The pilgrims sailed the ocean blue with barrels of beer, but when they got to Plymouth Rock, they had a problem.

“They had drunk all the beer. And the captain put them off on the shore and was like, hey good luck. They begged the crew to give them some of their beer, but the ship’s crew was like no, because we want to have enough beer to make it back across the Atlantic," said Pearce. "The pilgrims would have to make their own, but that would be a challenge! They didn’t have barley, which was a grain commonly used to make beer. And they didn’t have hops, which was not only used to flavor, but was also a preservative."

They had to get creative.

“If barley be wanting to make into malt. We shall be contented and think it no fault, for we shall make liquor to sweeten our lips of pumpkins and parsnips and walnut tree chips and other green cornstalks we make our best beer. We put it in barrels to drink all the year," Pearce said, reciting a popular Pilgrim poem .
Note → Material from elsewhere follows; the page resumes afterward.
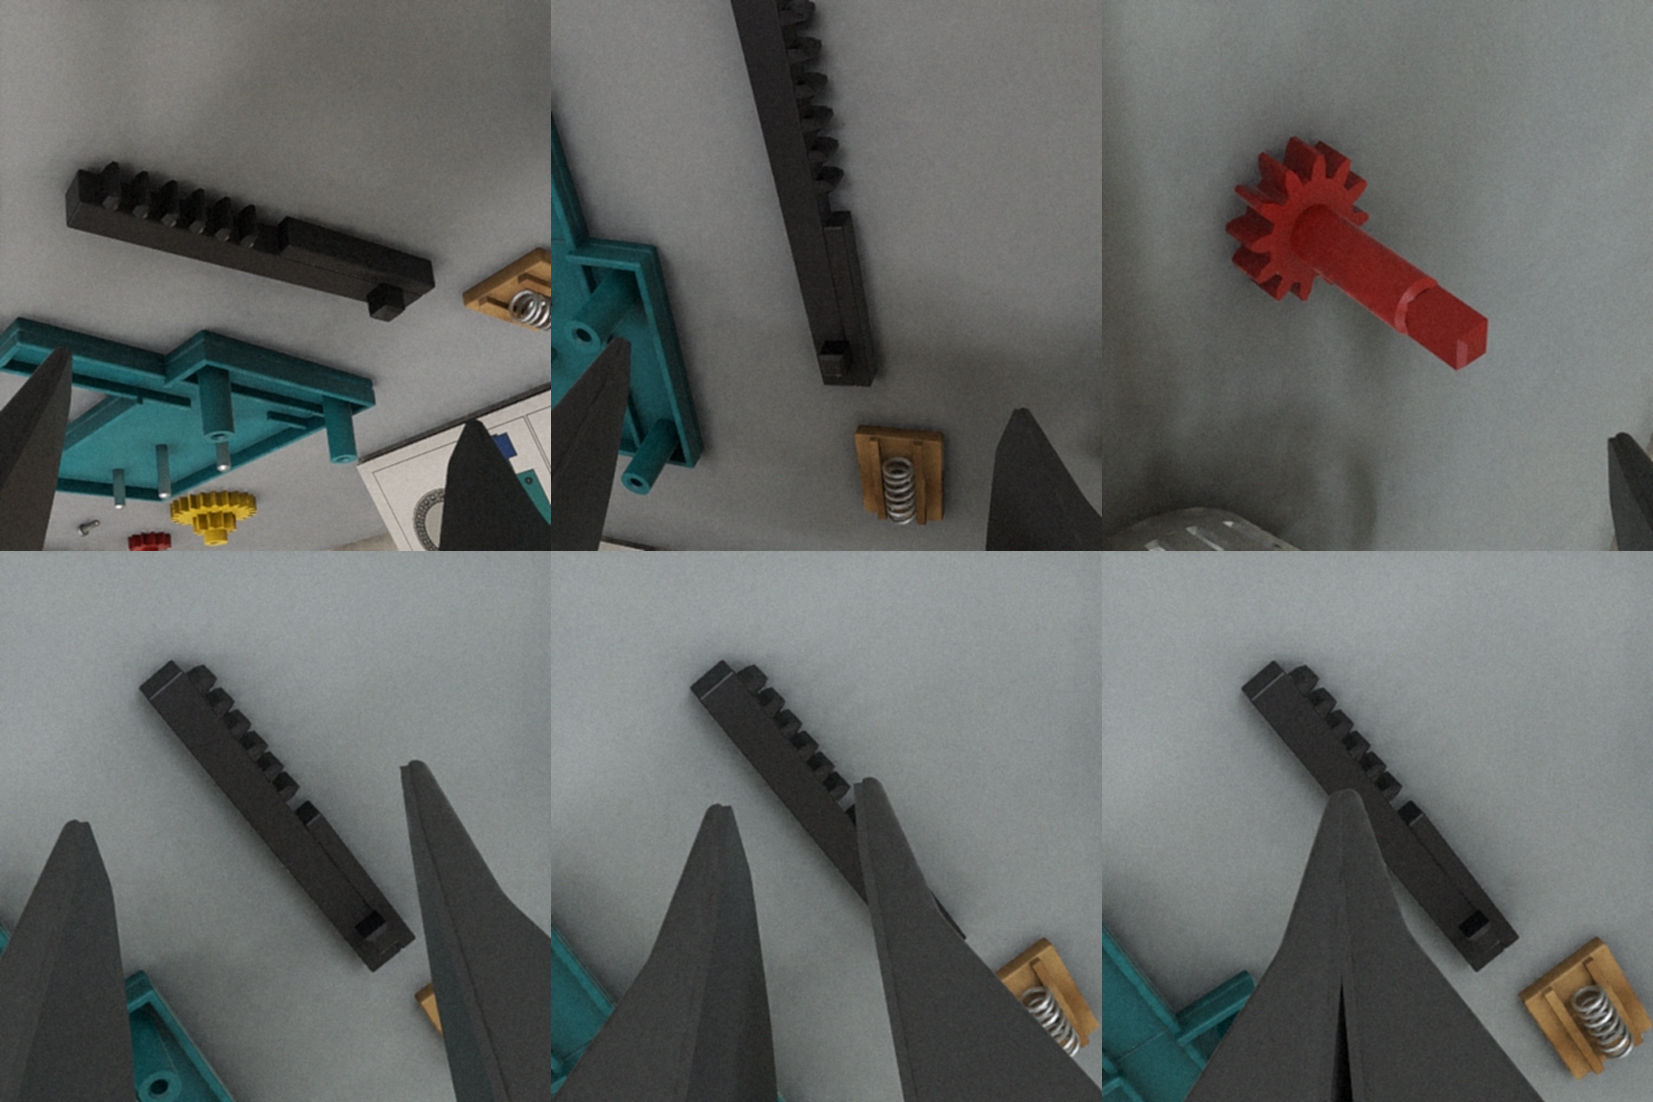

Those that weren’t a fan of the pumpkin and parsnips beer had another option, though.

"What the pilgrims drank was fermented apple juice, or what we call hard cider. And that’s because it was something they were used to drinking back in England. Cider was very, very popular in Europe and they were lucky – several varieties of apples are native to America," said Pearce.

So if you truly want to drink like the pilgrims, exchange that wine and champagne for cider and beer. Cheers!